Essentially, Silver Spring deals with critical infrastructure issues in the IoT (Internet of Things), assessing and resolving what it takes to improve public transportation or smart utilities. The company’s founders wanted to create a platform that could be very agile. “It happened to find its first volume application in the Utilities and Smart Grid sector,” said Gadre. “In the last 18 months falling LED prices have been a catalyst for driving volume adoption of a networking platform. If we tie together the fact that device sensor prices are going to keep falling, and the cost to connect them seems to be falling that is the exciting part right now, because the diversity of devices is growing and if you lower the cost to connect suddenly there’s a plethora of interesting possibilities from precision agriculture to wearables.”

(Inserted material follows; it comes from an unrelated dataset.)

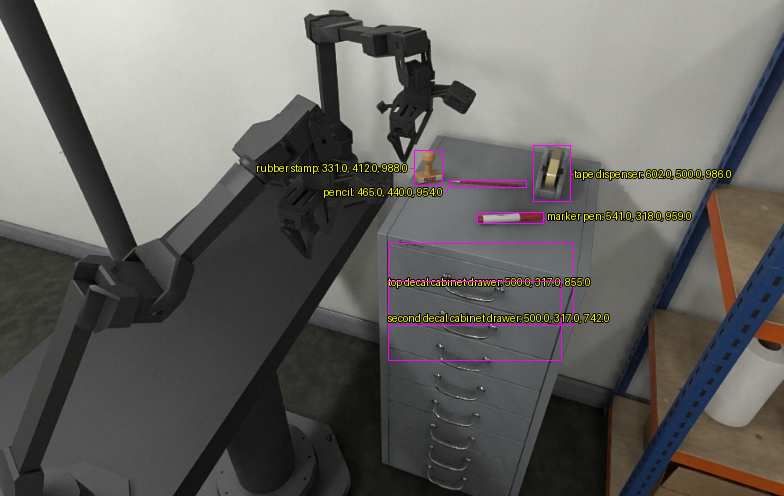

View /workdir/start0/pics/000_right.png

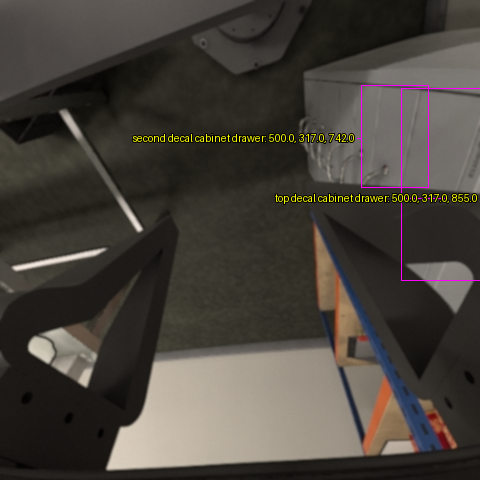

 “The diversity is vast, but what is going to bring the greatest business benefit on Day One?” Gadre asked rhetorically. “We don’t know where the most interesting innovation might come from. It’ll be from someone who says ‘I have this interesting problem, and now this new data is available’.’”

One of Silver Spring’s differentiators is said to be its work with fixed devices that are hard to reach, as opposed to mobility. “It’s an interesting space,” said Anil Gadre, “because these are hard to hear ‘things’, they’ve got to last a long time, people are going to build new buildings, they put up signage and passing buses can block signals.”

Devices, connectivity and data

“That’s the third element between device prices and connectivity, there’s the access to and capability of new kinds of data. In our space, street lights create a canopy under which new services can occur. The Copenhagen example is that they are driving towards their (environmental) sustainability goals which have a lot to do with how much energy they can save. Networked street lights can save them enormous amounts on energy bills, but controlled timing of dimming can also enhance the safety of bicycle riders,” he told M2M Now.

One of the goals in the Copenhagen project is to reduce accidents between cars and bicycles. Simply by changing lights at intersections based on traffic flow they believe they can reduce accidents. If you sense a heavy flow of traffic you brighten the lighting.

“What’s also starting to happen is that other city departments are saying, ‘Now that you have a network can I ride on top of it to do other things?’ That will spur the development of more interesting sensors, such as bridge strain sensors, noise pollution, and air quality because you have these assets that are conveniently high on the street.”

Open Glasgow

In Glasgow’s initiative around Open Glasgow and open data the city is hoping to be able to publish anonymised data so that innovators can build interesting new applications. They don’t presume what kind of applications will come from it.

“In our experience with utilities we’re finding that the next generation of big value is completely dependent on data from one silo being used by another. This is actually changing the cultural dynamics of how some organisations are created because, historically, you had  transmission, distribution, and customer service all very siloed and they rarely needed to talk to each other. Now they’re finding that they’re intricately interdependent. This is true worldwide,” Gadre added. “I was in Australia where one utility is creating a new operations centre, forcing three divisions that have had three separate buildings to sit in one room together. I think the richness of new applications is going to come from that.”

Smart cities are about people

He said that at an event he attended recently speakers from Copenhagen and Glasgow both talked of the need to remember that smart cities are actually just about the people, enabling far more interesting citizen services of different kinds. On a global basis, the customer or citizen being at the centre of new service development is really a change because of our consumer experience whether it is in telecoms, banking or rail, we are expecting that same sort of empowerment when we deal with governments or power companies.